Getting out in front of this absurd hoax may help prevent some of its spread. Alex Seitz-Wald agrees with me as I discovered he also makes the case for debunking the Sandy Hook conspiracy theory at Alternet/Salon.com.
This week also brought the results of another poll by Fairleigh Dickinson University on the birther conspiracy revealing that fully 64% of Republicans now buy into the idea that Obama is hiding the truth about where he was born. Remarkably, this poll also found that 14% of Democrats and 17% of African Americans also believe the birther conspiracy. There is more support for the birther conspiracy (36% nationally), which is easily refutable with a glance at the Hawaiian newspaper birth announcements from the day the President was born, than the 9/11 truther conspiracy that Bush knew the attacks were coming (25% nationally), which arguably has more suggestive evidence (there was, in fact, at least a memo declaring an attack was imminent). Analyst for the poll, Dan Cassino, is quoted as saying, “People tend to believe that where there’s smoke, there’s fire – so the more smoke they see, the more likely they are to believe that something is going on.” Cassino also stated that as memories of events fade, conspiracy theories only intensify.

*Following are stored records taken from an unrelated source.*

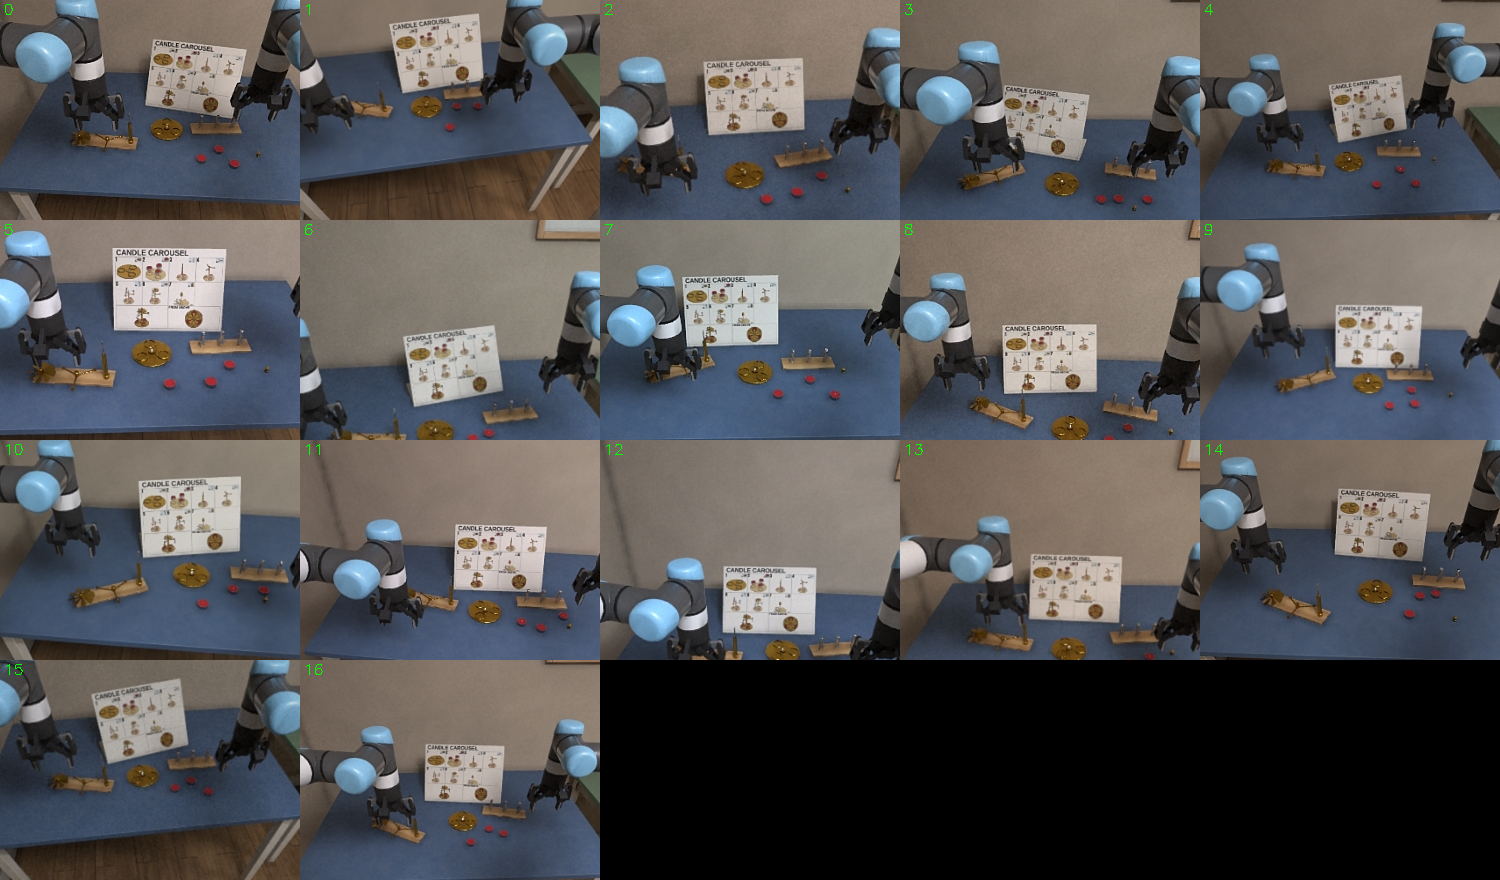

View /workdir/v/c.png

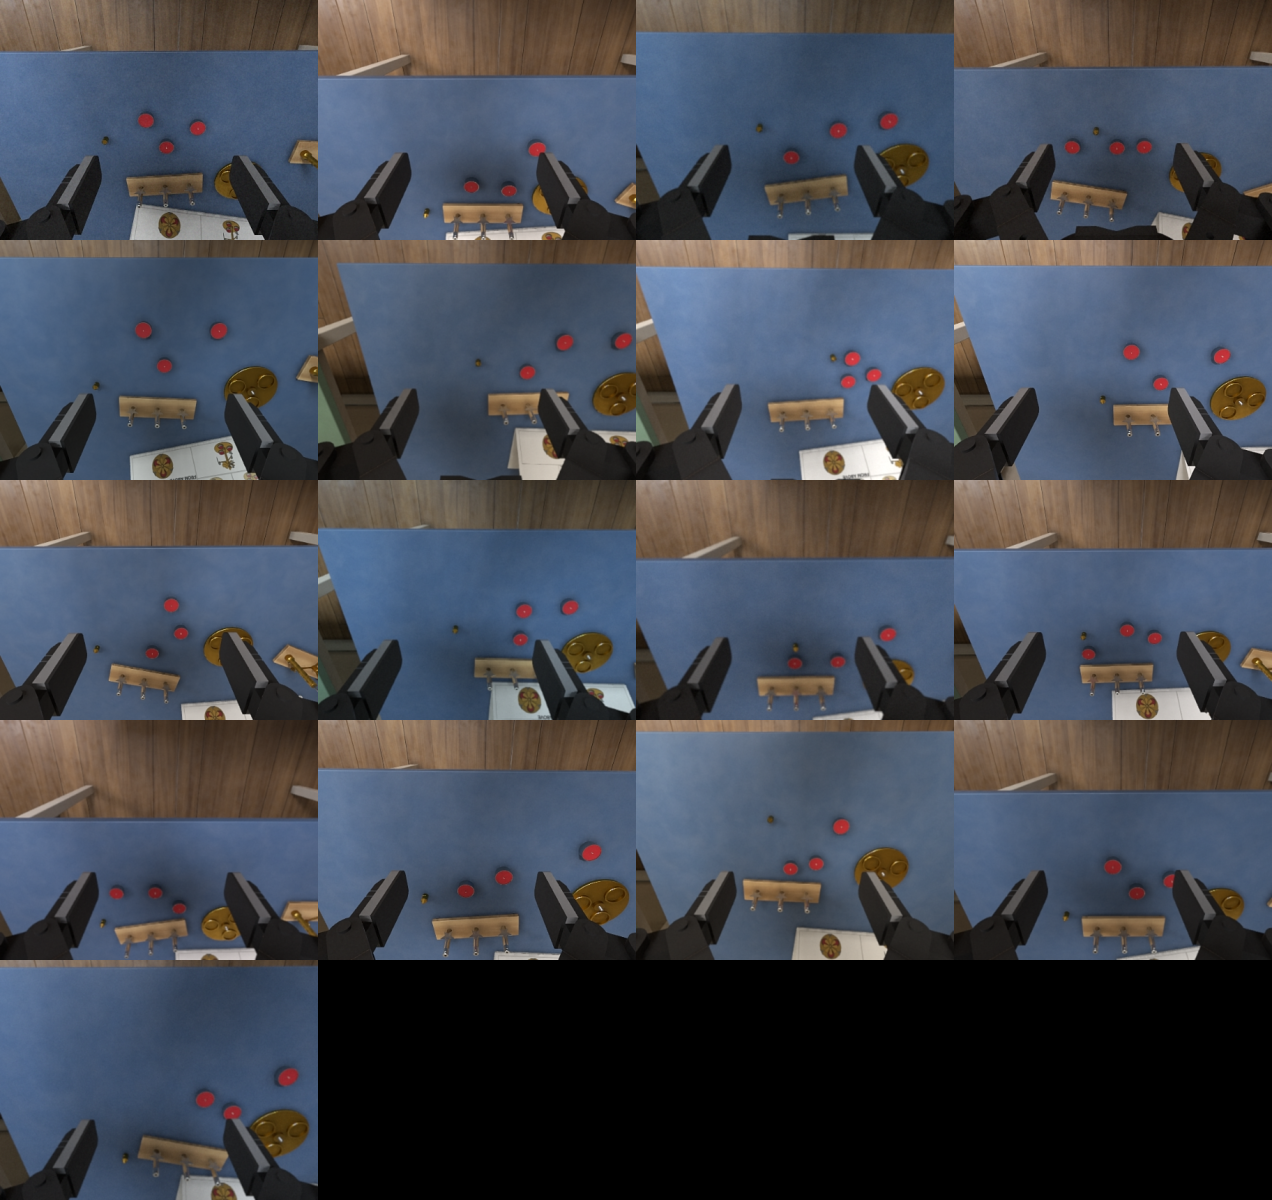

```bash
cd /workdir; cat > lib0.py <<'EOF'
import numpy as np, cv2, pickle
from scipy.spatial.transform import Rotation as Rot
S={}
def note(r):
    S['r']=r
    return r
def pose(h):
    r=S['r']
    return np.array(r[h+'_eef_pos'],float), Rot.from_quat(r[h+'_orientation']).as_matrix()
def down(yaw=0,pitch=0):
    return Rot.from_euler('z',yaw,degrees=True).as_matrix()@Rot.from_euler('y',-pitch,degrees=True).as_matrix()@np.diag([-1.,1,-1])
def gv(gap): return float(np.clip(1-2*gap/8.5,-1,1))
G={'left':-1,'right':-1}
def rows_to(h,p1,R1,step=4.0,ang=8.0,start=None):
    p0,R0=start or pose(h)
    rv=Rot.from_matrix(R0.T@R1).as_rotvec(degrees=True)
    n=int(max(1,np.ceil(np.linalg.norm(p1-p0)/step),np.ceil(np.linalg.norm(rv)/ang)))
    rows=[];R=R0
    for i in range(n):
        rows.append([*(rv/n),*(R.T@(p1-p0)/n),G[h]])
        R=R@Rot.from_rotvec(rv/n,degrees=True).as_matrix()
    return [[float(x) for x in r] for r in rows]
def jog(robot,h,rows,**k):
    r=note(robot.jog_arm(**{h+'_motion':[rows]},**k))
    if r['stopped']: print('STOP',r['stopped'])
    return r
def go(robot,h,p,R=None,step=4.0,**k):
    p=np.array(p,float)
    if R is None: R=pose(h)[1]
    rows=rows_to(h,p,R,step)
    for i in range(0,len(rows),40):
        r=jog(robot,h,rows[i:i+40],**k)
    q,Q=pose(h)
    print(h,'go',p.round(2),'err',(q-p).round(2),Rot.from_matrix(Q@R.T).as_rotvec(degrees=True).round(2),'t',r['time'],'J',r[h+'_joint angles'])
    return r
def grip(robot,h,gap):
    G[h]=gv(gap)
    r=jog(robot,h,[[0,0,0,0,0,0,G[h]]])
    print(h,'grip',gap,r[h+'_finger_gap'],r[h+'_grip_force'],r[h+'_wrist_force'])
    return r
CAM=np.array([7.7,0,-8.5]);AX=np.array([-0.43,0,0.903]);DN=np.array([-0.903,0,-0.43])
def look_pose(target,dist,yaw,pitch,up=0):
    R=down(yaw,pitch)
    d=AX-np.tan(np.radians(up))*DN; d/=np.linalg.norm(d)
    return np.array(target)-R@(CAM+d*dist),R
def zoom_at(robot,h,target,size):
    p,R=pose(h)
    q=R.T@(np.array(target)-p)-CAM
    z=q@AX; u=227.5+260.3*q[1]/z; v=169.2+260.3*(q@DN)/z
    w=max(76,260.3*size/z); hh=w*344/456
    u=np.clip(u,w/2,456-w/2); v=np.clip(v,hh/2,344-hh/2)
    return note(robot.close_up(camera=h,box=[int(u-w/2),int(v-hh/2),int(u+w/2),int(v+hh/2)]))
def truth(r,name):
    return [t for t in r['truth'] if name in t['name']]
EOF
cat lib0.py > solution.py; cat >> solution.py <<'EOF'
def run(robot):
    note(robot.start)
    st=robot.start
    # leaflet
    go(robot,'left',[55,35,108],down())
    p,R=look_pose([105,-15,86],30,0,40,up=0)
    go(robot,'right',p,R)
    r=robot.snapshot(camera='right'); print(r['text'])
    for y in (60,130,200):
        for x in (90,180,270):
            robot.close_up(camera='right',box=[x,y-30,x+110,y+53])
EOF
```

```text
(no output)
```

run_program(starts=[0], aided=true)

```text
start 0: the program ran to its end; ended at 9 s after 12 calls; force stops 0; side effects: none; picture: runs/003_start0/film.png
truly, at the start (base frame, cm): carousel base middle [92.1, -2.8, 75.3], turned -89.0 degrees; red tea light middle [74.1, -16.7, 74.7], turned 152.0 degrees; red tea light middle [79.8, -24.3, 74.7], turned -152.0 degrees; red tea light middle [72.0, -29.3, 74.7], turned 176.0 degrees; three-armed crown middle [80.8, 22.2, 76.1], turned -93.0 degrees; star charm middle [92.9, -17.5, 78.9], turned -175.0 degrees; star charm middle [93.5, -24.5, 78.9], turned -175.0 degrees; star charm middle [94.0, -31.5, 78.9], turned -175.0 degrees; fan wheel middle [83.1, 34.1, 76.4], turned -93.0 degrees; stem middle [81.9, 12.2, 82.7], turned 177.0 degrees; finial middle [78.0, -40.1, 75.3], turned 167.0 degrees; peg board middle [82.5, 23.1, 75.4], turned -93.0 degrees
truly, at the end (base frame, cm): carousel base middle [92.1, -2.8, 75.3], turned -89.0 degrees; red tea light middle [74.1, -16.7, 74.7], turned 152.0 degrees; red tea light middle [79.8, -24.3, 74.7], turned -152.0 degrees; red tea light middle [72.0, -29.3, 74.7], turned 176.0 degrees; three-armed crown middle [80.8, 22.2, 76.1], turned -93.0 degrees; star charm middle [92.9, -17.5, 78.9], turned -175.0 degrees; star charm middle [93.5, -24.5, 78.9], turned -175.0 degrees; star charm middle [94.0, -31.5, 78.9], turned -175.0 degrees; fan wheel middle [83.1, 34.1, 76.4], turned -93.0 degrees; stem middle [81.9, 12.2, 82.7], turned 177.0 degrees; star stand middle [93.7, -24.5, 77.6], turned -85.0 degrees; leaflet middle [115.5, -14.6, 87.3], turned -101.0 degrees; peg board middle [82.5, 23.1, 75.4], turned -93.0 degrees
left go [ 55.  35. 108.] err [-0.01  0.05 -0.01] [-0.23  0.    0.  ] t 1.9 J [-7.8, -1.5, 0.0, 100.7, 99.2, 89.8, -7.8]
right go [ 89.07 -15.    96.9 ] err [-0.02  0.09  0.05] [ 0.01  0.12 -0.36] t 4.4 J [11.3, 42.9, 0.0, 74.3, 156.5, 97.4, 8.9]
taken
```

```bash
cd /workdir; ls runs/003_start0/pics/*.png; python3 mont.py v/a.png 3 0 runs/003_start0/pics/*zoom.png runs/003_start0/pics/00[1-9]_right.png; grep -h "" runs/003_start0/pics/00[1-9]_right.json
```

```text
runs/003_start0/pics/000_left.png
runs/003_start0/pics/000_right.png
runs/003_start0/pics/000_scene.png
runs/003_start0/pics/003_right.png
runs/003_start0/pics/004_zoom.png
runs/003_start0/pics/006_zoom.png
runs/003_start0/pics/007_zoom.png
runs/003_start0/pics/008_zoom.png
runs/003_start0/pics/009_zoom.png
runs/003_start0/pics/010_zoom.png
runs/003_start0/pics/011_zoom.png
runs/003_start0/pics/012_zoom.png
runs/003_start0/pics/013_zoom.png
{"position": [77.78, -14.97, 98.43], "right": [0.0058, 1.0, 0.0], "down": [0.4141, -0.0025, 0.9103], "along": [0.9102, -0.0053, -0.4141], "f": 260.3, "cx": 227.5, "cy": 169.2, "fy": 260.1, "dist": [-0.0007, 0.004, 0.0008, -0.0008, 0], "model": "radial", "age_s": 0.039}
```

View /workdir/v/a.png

Americans are particularly vulnerable to conspiracy theories, having had them as a substantial part of American culture since the beginning of the country. If Cassino is right, the latest conspiracy theory about Sandy Hook is likely to gain traction as time goes by. The sad truth is that if there is any conspiracy going on in this country, it is the conspiracy President Clinton has pointed out, of the right wing trying to sabotage the presidency of Barack Obama.
It is difficult to imagine a more reprehensible slap in the face to the victims of this tragedy. In the case of 9/11, the only victim of the conspiracy theory is the Bush administration. When the right wing circulated far-fetched conspiracy rumors about Clinton murdering Vince Foster, only the former President was a target. In the case of Sandy Hook, the victims of the conspiracy theory include the victims of the tragedy themselves who have been accused of being in on the conspiracy as well. In their time of mourning, they are under attack from crazed fanatics who suggest that they are actually hiding their children to help Obama confiscate guns. For this, there is scarcely anything more shameful about those who propagate such theories to begin with.